11 small business banking terms you need to know

September 30, 2020
5 minutes read

It’s important to set up your business bank account to make it easier to stay profitable. But just over a quarter of small businesses don’t even separate their personal finances from their business finances—though nearly a quarter believe this is their biggest bookkeeping challenge.

So, aside from getting a dedicated business bank account, what do you need to know to ensure you’re effectively managing your business finances going forward? We built a glossary of small business banking terms to help you get started.

Account minimums

An account minimum refers to the smallest amount of money you’re allowed to have in your associated account. Typically, this amount is between $500 and $5,000 for a business bank account. This is hefty for entrepreneurs who’ve yet to get a firm grip on their cash flow.

If you don’t reach your account minimum you may be charged additional fees, be deemed unqualified for the account, or face account closures. Small businesses should look for business bank accounts that offer no account minimums, so you’re not wasting early profits on unnecessary bank fees.

If you’re looking for a business bank account without any account minimums, check out Wave Money. It’s totally free, and built specifically for small business owners.

ACH transfers

Automatic Clearing House (ACH) transfers, or bank payments, are digital transactions where money is taken directly from a customer’s bank account and deposited into another bank account. It’s essentially a digital version of the traditional paper check, making moving money simpler and easier online transactions for customers who don’t have or want to use a credit or debit card.

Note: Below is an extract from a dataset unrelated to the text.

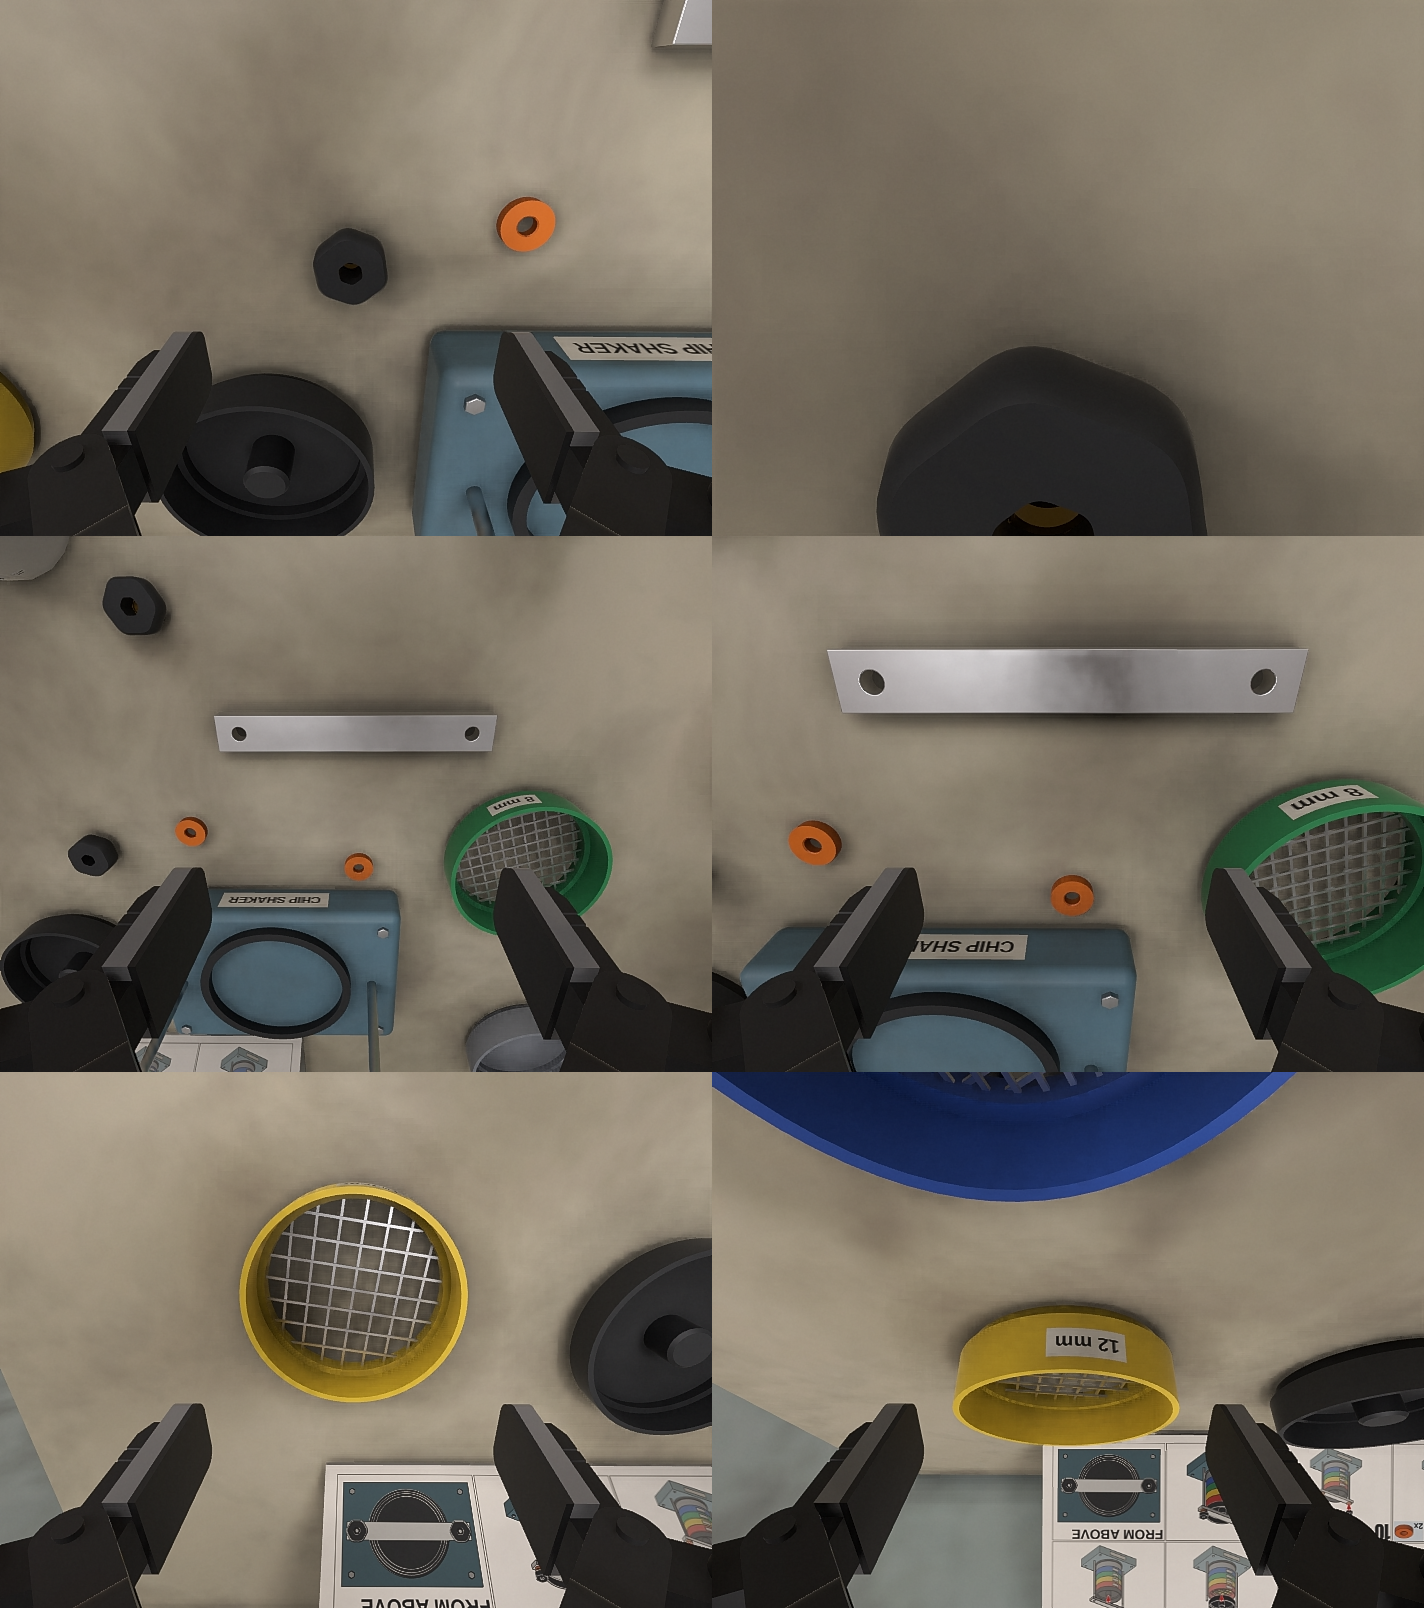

These digital transactions must go through the ACH, so it typically takes longer to clear than a card transaction–usually 2-7 days. You can offer customers the option to pay via ACH transfer with an online invoicing tool like Wave.

Learn more: How to send money from the Wave Money app >

Built-in bookkeeping

Built-in bookkeeping is when banking/accounting products and services automatically sync banking transactions with bookkeeping records.

Unless you started a bookkeeping business, this likely isn’t what you want to spend your time doing. And it’s easy to make bookkeeping mistakes in the midst of launching a business. Small business accounting is a lot easier when you use providers that offer built-in bookkeeping because you don’t have to manually export and manage the data. Instead, you can pull reports, see your cash flow, and be ready to file taxes at any time.

When you sign up for Wave Money, you’ll receive a business bank account with built-in bookkeeping that saves you time and effort, and makes tax time stress-free.

Cash flow

Cash flow refers to the total amount of money coming in and going out of your business.

Cash flow reporting

Cash flow reporting shows different perspectives of your cash flow. For example, a cash flow statement doesn’t account for unpaid or unsent invoices.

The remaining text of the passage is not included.